One steamy afternoon in July 2020, my 2 ½-year-old granddaughter and her baby brother flung themselves into the shallow waters of Chilmark Pond, squealing ecstatically. “That,” said my son, pointing to the splashing kids, “is one hundred percent happiness.”

The following week, a bright green scum appeared on the water. This blue-green algae, known as cyanobacteria, is toxic to small children like my grandkids, who take in great gulps of water when they swim. It has killed dogs, birds, and wildlife. In humans, the Environmental Protection Agency asserts, it can cause everything from skin rashes (from short-term exposure) to kidney and liver damage from drinking the water. The Vineyard Gazette reported in 2020 that a man who went crabbing on Chilmark Pond was sickened by neurotoxins from the algae.

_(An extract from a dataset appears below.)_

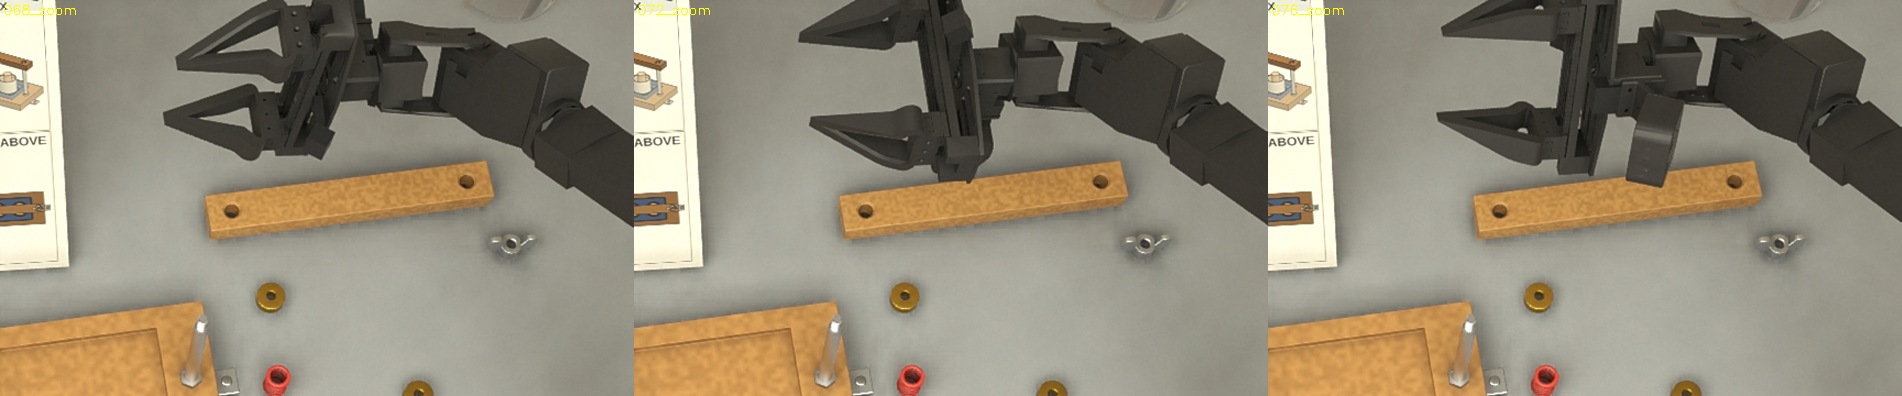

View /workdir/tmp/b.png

I’m just one of many Chilmark residents who remembers when it was safe for my children to spend hours crabbing and swimming in Chilmark Pond. These days, the pond is off-limits to my grandchildren for weeks at a time because of safety hazards from cyanobacteria.

Toxic algae blooms have been showing up on Chilmark Pond with increasing frequency in recent summers, and scientists say a primary cause is the excess nitrogen pollution in the pond. Last year, the Great Pond Foundation found that fertilizer was the second largest contributor to nitrogen (after septic tanks), amounting to about twenty-four percent of the problem.

Earlier this year, a group of us who own houses clustered near Chilmark Pond decided to tackle the nitrogen problem by making a commitment to end the use of fertilizer on our lawns. The sixty-one families in the Abel’s Hill Association encounter blue-green algae — once it has bloomed — every time they wade through a shallow stretch of Chilmark Pond to reach their private ocean beach.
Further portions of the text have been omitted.